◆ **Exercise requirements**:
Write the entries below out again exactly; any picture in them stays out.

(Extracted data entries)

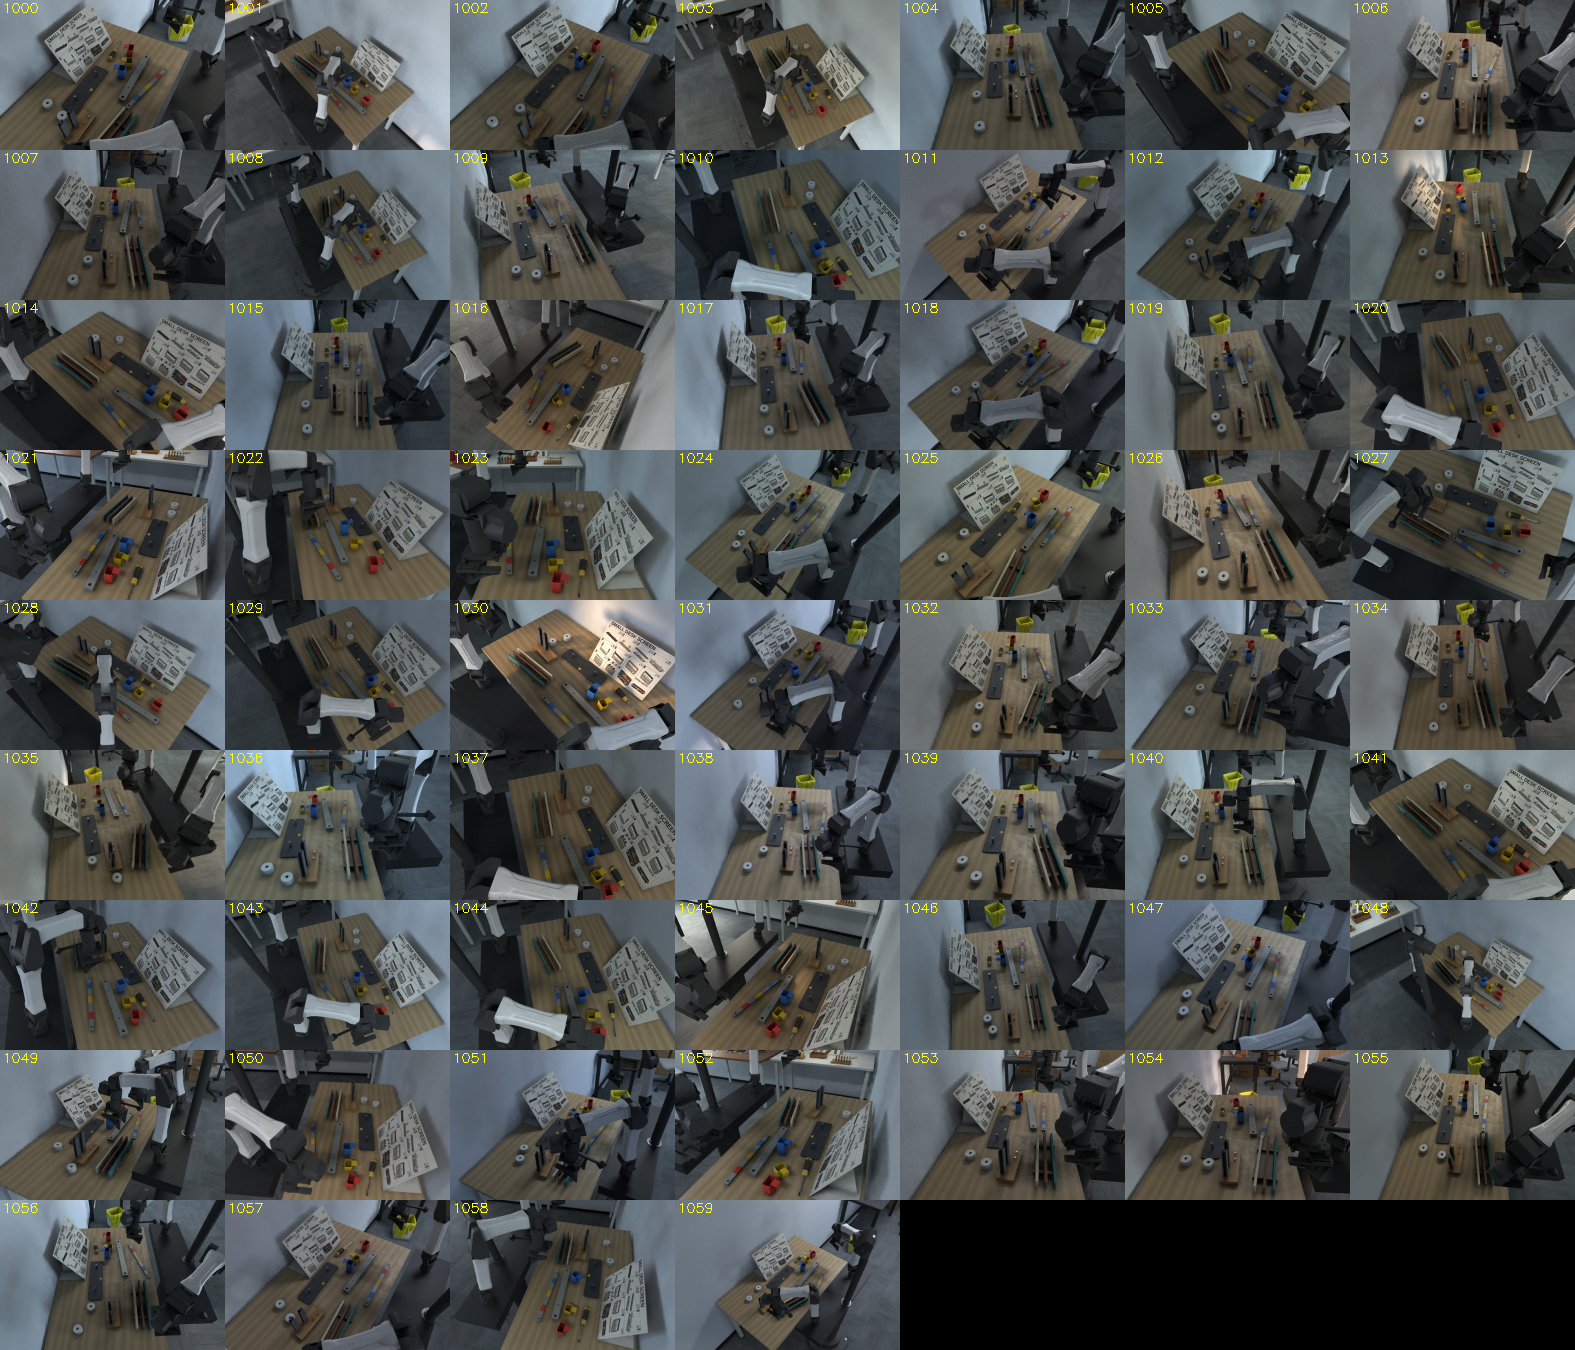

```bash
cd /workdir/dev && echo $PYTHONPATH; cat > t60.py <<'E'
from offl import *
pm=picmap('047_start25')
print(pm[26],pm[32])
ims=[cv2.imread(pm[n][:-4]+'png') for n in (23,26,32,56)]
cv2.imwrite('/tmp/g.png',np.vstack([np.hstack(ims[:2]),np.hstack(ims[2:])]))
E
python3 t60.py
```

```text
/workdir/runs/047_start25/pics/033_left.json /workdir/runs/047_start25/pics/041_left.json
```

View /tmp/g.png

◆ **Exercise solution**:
```bash
cd /workdir/dev && echo $PYTHONPATH; cat > t60.py <<'E'
from offl import *
pm=picmap('047_start25')
print(pm[26],pm[32])
ims=[cv2.imread(pm[n][:-4]+'png') for n in (23,26,32,56)]
cv2.imwrite('/tmp/g.png',np.vstack([np.hstack(ims[:2]),np.hstack(ims[2:])]))
E
python3 t60.py
```

```text
/workdir/runs/047_start25/pics/033_left.json /workdir/runs/047_start25/pics/041_left.json
```

View /tmp/g.png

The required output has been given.